En premier lieu, M.[V] [Y] soutient avoir régulièrement fait assigner l’ensemble des défendeurs, rappelant en tout état de cause que cette irrecevabilité relève du juge de la mise en état.
Il sollicite encore de désigner Me [O] pour procéder au partage, rappelant que son étude a d’ores et déjà effectué l’ensemble des premières formalités, et détient l’ensemble des éléments nécessaires à l’avancée du dossier. Il souligne que son impartialité ne saurait être remise en cause.
S’agissant du rapport de la somme totale de 28 000 euros:
M.[V] [Y] fait valoir que six chèques ont été émis en date du 4 avril 2015 sur les comptes de la de cujus, laquelle était alors hospitalisée dans un état des plus critiques et sous morphine, tous de 3000 euros au bénéfice de MM. [P], [C] et [T] [Y] et de Mmes [S], [A] et [N].

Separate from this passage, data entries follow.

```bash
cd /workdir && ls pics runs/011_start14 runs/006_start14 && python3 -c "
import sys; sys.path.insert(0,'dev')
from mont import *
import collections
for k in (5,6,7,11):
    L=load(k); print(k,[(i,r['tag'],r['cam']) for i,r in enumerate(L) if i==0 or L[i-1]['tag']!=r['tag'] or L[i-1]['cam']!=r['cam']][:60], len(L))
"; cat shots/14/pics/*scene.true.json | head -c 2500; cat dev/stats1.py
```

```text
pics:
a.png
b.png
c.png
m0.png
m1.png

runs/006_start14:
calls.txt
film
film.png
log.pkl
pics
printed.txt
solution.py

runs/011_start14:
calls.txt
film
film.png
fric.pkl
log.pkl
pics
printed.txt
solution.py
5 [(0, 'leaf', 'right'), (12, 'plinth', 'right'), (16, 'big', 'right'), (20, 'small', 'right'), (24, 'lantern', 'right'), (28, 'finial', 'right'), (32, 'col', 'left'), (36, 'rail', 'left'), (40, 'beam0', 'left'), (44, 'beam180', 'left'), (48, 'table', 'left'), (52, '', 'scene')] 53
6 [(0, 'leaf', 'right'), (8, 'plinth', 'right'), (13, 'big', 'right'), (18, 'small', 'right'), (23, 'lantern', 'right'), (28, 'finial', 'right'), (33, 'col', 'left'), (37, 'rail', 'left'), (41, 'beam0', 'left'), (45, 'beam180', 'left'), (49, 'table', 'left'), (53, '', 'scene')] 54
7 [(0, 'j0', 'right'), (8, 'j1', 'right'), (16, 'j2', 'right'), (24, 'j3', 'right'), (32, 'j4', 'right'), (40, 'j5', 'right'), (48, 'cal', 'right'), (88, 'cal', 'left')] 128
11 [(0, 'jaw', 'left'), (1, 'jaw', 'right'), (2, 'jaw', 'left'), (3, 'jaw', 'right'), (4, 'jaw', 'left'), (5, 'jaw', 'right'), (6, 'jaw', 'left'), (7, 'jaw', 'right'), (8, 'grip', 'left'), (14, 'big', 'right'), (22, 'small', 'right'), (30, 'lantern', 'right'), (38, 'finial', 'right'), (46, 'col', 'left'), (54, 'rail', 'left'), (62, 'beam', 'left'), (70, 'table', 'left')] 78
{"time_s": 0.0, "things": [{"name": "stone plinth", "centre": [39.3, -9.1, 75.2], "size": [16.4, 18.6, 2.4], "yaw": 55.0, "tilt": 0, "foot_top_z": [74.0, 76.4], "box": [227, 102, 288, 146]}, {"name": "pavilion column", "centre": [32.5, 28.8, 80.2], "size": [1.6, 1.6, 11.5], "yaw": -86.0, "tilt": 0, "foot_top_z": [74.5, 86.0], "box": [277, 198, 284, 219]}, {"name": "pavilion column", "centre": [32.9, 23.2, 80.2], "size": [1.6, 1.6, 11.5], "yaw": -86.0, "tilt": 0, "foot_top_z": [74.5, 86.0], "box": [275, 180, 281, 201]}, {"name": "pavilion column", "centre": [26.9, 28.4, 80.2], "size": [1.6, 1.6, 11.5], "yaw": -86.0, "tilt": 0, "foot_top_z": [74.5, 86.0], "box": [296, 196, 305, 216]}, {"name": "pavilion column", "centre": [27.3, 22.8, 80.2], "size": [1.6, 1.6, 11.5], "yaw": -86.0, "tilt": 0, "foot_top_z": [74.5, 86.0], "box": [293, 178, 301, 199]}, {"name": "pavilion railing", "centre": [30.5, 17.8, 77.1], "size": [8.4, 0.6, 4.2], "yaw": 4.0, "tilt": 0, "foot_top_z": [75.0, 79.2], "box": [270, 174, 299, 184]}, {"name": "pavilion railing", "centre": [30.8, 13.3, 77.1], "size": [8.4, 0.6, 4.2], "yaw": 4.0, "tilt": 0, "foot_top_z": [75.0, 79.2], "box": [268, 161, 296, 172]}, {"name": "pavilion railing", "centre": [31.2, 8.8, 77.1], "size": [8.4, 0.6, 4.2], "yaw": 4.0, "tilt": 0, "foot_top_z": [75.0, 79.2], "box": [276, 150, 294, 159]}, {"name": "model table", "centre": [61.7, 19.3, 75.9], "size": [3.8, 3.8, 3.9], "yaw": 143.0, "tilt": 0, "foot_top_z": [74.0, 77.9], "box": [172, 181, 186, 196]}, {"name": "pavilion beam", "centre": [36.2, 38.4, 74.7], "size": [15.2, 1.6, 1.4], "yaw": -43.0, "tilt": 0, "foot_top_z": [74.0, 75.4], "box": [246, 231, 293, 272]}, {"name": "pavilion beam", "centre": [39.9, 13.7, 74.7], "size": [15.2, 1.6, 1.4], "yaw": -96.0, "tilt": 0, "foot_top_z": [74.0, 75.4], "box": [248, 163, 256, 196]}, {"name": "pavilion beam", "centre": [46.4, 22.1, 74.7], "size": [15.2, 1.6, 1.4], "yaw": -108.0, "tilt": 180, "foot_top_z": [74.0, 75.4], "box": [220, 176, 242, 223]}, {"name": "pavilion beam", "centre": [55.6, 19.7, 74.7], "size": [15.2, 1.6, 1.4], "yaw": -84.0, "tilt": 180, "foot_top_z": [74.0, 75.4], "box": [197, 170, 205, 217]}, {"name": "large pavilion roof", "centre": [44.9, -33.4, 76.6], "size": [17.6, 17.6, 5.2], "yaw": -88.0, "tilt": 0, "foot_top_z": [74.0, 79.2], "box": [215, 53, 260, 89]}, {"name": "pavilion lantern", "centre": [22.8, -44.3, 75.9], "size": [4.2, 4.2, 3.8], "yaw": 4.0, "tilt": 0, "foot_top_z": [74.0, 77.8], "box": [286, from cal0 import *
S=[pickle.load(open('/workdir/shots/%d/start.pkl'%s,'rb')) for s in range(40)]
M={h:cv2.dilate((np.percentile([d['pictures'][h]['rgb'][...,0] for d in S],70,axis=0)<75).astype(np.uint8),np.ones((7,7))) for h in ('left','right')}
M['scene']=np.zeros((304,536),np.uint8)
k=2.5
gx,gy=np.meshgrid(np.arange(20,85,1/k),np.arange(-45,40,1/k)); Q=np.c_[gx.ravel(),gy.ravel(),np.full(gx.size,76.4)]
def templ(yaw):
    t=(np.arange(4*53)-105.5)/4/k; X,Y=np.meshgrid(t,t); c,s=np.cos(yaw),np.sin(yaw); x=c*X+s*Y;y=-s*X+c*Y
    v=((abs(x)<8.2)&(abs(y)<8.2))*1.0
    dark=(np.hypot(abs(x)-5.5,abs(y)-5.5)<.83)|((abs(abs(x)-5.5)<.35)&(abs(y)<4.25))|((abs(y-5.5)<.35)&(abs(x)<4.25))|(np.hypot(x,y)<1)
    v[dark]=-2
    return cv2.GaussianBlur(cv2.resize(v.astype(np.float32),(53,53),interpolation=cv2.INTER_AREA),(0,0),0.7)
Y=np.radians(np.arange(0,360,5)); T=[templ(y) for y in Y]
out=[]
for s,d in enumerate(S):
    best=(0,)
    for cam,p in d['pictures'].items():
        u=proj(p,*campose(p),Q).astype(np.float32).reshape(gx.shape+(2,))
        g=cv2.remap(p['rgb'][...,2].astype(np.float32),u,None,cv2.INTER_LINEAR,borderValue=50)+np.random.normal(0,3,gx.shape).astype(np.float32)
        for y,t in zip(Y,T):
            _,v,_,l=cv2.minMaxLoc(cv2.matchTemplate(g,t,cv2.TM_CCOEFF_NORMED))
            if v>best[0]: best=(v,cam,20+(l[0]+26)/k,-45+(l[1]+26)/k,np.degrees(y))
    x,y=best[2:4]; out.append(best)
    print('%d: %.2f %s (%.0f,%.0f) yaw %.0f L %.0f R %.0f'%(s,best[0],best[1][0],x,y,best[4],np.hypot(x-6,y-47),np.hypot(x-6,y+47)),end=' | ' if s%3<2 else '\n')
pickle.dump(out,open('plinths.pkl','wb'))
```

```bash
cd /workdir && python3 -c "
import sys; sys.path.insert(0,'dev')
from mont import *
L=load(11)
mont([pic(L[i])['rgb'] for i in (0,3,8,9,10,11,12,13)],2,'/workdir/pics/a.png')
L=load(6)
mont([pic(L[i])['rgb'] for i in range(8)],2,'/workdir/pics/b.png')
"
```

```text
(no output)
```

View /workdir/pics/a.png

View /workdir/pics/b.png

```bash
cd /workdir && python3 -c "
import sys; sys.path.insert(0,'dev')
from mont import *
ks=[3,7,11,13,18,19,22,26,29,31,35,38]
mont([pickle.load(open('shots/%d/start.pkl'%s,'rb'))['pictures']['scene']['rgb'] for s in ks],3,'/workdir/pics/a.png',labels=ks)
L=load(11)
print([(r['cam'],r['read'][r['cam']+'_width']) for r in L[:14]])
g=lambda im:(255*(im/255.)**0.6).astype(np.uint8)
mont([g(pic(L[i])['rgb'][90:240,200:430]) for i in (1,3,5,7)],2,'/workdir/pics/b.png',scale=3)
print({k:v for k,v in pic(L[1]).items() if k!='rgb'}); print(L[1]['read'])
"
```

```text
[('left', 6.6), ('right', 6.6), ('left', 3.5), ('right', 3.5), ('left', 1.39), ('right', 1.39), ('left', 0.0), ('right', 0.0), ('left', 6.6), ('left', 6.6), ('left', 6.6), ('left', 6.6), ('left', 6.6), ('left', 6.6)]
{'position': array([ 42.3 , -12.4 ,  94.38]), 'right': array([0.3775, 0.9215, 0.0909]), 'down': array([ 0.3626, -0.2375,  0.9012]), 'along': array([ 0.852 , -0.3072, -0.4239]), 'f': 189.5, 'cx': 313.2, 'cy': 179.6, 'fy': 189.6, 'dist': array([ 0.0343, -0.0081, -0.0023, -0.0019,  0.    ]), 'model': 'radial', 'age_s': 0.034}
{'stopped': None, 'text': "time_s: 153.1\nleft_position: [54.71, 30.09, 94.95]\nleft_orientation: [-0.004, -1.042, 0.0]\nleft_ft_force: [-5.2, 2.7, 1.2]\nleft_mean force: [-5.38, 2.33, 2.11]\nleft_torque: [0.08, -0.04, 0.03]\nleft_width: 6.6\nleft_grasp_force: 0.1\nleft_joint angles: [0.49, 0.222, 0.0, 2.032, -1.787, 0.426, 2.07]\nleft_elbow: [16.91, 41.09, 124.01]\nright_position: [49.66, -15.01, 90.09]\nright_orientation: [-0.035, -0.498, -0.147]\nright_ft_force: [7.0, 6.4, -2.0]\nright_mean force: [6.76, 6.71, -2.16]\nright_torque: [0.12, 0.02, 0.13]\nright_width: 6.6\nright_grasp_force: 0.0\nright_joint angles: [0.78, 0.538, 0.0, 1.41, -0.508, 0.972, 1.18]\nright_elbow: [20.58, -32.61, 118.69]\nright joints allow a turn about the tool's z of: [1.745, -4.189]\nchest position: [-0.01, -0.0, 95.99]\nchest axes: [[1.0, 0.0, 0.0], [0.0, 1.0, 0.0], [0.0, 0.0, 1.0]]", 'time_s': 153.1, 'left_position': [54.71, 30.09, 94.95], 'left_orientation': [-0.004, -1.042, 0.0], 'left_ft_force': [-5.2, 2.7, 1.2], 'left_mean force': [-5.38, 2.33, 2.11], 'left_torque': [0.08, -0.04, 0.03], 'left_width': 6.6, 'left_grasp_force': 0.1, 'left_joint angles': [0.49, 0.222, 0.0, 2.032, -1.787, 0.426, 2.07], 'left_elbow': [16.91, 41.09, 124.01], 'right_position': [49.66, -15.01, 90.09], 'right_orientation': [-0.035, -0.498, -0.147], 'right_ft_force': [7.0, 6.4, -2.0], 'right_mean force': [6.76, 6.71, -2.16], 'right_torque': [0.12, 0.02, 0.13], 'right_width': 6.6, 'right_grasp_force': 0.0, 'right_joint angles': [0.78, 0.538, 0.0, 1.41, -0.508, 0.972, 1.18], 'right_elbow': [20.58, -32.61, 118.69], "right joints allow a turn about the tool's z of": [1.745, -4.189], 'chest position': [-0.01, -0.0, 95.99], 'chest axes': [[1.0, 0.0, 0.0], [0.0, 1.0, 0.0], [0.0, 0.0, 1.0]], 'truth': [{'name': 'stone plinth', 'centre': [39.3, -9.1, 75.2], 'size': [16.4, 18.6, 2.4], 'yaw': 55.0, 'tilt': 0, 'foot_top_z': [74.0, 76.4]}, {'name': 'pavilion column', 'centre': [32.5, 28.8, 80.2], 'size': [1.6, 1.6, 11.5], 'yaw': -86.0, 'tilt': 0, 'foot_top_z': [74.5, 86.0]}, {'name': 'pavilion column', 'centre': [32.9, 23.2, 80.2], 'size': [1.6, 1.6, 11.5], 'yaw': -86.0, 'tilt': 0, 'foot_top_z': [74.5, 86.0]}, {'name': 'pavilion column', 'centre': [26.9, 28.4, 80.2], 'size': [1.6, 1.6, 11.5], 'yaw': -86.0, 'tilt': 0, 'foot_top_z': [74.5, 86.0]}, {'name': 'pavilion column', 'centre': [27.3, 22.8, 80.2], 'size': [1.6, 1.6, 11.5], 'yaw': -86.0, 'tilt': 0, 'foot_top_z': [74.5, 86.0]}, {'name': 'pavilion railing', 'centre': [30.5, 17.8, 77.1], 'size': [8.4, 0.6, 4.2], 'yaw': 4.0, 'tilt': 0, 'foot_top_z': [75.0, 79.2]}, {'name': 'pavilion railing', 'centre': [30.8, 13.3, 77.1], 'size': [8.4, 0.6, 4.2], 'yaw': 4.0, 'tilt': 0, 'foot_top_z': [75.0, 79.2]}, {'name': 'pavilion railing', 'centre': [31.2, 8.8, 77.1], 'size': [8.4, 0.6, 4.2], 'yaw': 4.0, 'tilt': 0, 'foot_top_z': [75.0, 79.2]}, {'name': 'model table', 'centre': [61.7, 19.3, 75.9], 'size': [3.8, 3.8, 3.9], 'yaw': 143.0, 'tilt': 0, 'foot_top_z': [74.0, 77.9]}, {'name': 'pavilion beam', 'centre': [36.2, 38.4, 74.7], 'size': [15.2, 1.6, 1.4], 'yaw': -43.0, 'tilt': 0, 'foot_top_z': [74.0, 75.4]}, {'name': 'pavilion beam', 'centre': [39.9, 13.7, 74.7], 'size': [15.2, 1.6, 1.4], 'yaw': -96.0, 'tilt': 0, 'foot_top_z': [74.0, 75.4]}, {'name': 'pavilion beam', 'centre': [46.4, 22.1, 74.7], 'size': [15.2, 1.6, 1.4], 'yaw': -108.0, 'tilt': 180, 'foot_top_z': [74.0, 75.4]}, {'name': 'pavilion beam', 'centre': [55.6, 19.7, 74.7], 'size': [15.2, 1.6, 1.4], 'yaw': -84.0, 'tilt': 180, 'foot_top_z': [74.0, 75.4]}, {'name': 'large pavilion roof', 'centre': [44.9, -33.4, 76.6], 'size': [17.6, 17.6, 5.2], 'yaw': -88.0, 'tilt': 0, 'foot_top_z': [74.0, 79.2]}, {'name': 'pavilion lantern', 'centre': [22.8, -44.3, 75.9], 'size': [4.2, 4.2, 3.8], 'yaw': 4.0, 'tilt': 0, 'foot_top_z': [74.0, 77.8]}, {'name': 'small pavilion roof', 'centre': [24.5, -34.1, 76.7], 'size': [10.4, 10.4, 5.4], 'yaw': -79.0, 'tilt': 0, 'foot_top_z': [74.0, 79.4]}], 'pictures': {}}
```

Il résulte également de la correspondance établie par M.[P] [Y] en août 2022 qu’un retrait de 10 000 euros a été effectué par sa soeur [U] le [Date décès 21] 2015 à 16 h 52 soit 30 minutes avant le décès de leur mère.
Il fait valoir que Mmes [A] et [N] et M.[T] [Y] reconnaissent dans leurs écritures avoir perçu ces sommes, ne s’opposant pas au rapport à l’actif successoral, ce qui constitue un aveu judiciaire au sens de l’article 1356 du code civil, bien qu’ils concluent au débouté dans le dispositif de leurs conclusions.
Il ajoute que Mme [S] conclut également au rapport des sommes demandées, bien que feignant de ne pas avoir été informée de la difficulté, que MM.[C] et [P] [Y] concluent également au rapport de ces sommes conformément à leurs engagements.
Sur le recel successoral:
M.[V] [Y] considère qu’au vu de l’état de santé de la de cujus lorsque les chèques ont été émis et le prélèvement effectué, il ne fait aucun doute que les sommes en question ont volontairement été détournées par les enfants de Mme [R] afin de les divertir de l’actif successoral.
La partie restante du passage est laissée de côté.